For Budget 2020, the total of RM30.6 billion as compared to RM28.7 billion under 2019, has been allocated for healthcare; an increase of 6.6%.  FOMCA fully supports the increasing investment in public healthcare. Further, it fully supports the continuing strengthening of public healthcare.  With this increasing investment, more hospitals can be built as well as health and dental clinics can be upgraded.  Currently, the public hospitals have about 16,000 bed shortages. The increase in allocation could help to reduce the bed shortages in government hospitals, enabling more patients who need critical treatment to be warded.

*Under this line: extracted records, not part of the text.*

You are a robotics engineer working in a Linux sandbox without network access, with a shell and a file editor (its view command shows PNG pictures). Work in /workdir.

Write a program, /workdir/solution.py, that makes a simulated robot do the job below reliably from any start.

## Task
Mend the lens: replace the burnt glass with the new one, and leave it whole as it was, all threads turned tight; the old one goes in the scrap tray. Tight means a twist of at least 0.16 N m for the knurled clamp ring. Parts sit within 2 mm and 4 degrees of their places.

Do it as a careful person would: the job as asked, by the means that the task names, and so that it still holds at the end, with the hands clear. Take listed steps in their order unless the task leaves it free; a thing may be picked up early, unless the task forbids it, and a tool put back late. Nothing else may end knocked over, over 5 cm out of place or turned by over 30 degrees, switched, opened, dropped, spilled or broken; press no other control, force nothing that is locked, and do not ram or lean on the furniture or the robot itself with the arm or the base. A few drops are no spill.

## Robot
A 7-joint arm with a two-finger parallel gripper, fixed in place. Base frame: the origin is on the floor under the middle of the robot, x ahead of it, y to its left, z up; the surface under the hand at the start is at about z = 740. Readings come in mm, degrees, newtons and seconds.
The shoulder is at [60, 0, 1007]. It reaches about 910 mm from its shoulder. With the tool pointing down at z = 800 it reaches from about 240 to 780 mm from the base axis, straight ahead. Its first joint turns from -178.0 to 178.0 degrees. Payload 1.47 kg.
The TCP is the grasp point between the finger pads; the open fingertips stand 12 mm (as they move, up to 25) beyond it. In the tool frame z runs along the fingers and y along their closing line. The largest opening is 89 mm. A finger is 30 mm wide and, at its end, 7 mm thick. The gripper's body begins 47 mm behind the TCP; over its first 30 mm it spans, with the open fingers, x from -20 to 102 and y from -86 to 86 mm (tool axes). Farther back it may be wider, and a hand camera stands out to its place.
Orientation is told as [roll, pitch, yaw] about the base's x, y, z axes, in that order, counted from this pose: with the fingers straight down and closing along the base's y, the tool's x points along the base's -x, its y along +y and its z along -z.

However, one of the greatest limitations in public hospitals is the shortage of specialists. Currently about 30% of specialists and 45% of doctors serve 65% of the population in public hospitals.  The rest of the specialists and doctors serve about 25% of the patients in private hospitals.  Certainly it is more lucrative to serve in private rather than the public service.  Further, there are some specialised areas in which there is an acute shortage of specialists in public hospitals for example in areas of nephrology and neurology.  Thus it is proposed that government should take active measures to train and recruit specialists for the public sector. More importantly, there needs to be better measures to ensure that trained and specialised doctors continue to serve in the public service. Healthcare is an essential service, special measures to keep specialists in the public service should be supported.

In addition, to ease the burden of the public healthcare services, government should play a robust role in regulating the private sector.  Private healthcare is exorbitantly expensive.  Prices are not regulated, thus consumers end up paying a hefty sum they can ill-afford for treatment. What is worse, many consumers do not have medical insurance. In fact, 38% of consumers pay their hospital bills by out-of-pocket expenses, considered the most risky form of payment. Out of pocket payments have risen from RM 2.93 billion in 1997 to RM 17.44 billion in 2013, a rise of about 29% per year. Further, medical insurance premiums have been skyrocketing, making it unaffordable to low and middle income consumers. For a start, FOMCA suggests greater transparency in pricing by the private hospitals so that consumer make an informed decision when choosing private treatment as well as be well aware of the potential costs.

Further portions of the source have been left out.